Me levantó de las cenizas,
impidió que perdiera la cabeza, fue honesto cuando se lo pedí aunque me doliera
y se negara a hacerme daño, intentó hacerme cambiar de parecer y cuando vio que
no lo conseguiría no se rindió. Me llevó al peor de los médicos, al que cuando algún
otro sabe que visitas se alejan irremediablemente de ti, cuando sabia de sobra
que él podría hacer ese mismo trabajo. Cuidó de mí, de mis dolores, de mi
autoestima, secó mis lágrimas, me abrazó hasta dejarnos sin aire y sin
preguntar. Creó sonrisas genuinas, panoramas simples, sacrificios innecesarios
pero infinitamente valorables, porque yo no le había dado nada, nada más que mi
triste y torpe presencia y compañía. No fui su mujer pero quiso y puso el mundo
a mis pies. No fui ni di nada, nada más que yo misma, dañada, herida, molesta,
triste y enferma, pero aun así era todo lo que él quería de una u otra manera
en su vida y es por ese mismo motivo que sigo aquí.
No puedo decir que no le
importaba que las penas y lagrimas fueran de otro, porque con el tiempo descubrí
que si le importaba y en más de un sentido. Él me ayudó a sanar, y cuando pude
seguir caminando sola, aunque coja, me aparté de él, con el dolor de una
pérdida más, pero con la esperanza de que la vida lo compensaría con creces por
ser quién es, por ser cómo es y no me equivoqué, eso espero.
Por eso, hoy te dejo unas cuantas
lágrimas más, pero hoy no son de nadie más que tuyas. Hoy te escribo por
primera y única vez, pero siéntete feliz porque yo lo hago por ese mismo
motivo.
Siéntete feliz, porque está
llegando el final de estas palabras y desde el tercer párrafo supiste que eran
tuyas estas estrofas y de nadie más que tuyas, y por supuesto me harás saber de
alguna u otra manera que lo sabes.
Siéntete feliz, porque nos
conocimos en la que dicen es la mejor etapa de la vida, en la que se forman los
caracteres y nos definimos como seres humanos, cuando no éramos más que dos
estudiantes de la universidad y de la vida.
Siéntete feliz, porque a pesar de
que mi respuesta a tu proposición fue negativa, no fue así porque no hayas sido
todo lo que quisiera para mi vida, sino porque fui demasiado cobarde para
aceptarla, porque además sabía que cumplirías con cada una de las palabras que
decías en mi oído. Reconocer mi miedo en voz alta te habría dado a ti el coraje
que necesitabas para lograr convencerme y darme todo aquello que nunca te dije
que necesitaba pero tú manifestabas de forma tan convincente en voz alta y
mirándome a los ojos que sabías y que de hecho hasta el día de hoy sabes.

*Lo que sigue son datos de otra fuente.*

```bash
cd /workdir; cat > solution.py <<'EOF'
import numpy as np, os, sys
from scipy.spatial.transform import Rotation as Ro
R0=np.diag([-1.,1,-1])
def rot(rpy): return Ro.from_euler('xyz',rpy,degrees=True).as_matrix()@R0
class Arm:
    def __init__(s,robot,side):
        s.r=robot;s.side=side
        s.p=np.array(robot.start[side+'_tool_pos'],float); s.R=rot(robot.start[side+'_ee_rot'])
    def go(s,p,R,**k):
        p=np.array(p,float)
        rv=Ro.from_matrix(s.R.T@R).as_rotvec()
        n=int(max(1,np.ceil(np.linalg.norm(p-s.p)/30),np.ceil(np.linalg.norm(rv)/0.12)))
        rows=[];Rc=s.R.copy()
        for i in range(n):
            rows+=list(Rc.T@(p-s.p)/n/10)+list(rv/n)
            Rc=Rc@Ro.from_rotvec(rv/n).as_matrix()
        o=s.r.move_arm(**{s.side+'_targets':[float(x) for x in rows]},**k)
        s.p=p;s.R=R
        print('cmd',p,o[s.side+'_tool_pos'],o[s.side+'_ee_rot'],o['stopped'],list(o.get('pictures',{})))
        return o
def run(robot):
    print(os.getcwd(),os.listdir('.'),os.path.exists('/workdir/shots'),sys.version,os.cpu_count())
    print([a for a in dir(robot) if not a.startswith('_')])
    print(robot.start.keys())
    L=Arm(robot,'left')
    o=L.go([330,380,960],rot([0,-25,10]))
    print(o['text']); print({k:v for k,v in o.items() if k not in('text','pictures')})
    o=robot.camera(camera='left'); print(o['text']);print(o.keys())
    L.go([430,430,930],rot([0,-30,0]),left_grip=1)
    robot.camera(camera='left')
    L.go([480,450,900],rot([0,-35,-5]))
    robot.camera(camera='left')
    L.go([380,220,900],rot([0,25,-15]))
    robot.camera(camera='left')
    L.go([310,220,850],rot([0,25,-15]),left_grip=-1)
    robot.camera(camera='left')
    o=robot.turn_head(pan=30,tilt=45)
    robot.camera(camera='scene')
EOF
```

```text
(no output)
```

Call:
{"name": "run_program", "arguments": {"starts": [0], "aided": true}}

Habría flaqueado, e inevitablemente uno de los dos habría terminado herido y yo
no estaba dispuesta a correr ese riesgo.
Siéntete feliz, porque no mereces
contigo a una mujer dañada a la espera de ser reparada, sino una íntegra,
entera, porque desde donde se mire tu alma, tú si lo eres.
Siéntete feliz, porque a pesar de
que en algún momento la conversación dejó de ser diaria y en el camino pudimos
abandonarnos, nunca lo hicimos, ni antes, ni ahora, ni después.
Siéntete feliz, porque aunque he
estado molesta contigo, o desilusionada de la vida y sus encantos o sintiéndome
infeliz, no habrán días que me queden de vida en los que vayas por tu vereda y
yo por la mía y no vaya a sonreírte.
Siéntete feliz, aunque se perciba
la pena, porque a pesar de que nadie lo crea o lo entienda o ni si quiera
nosotros mismos sepamos por qué, nos queremos. Yo, te quiero.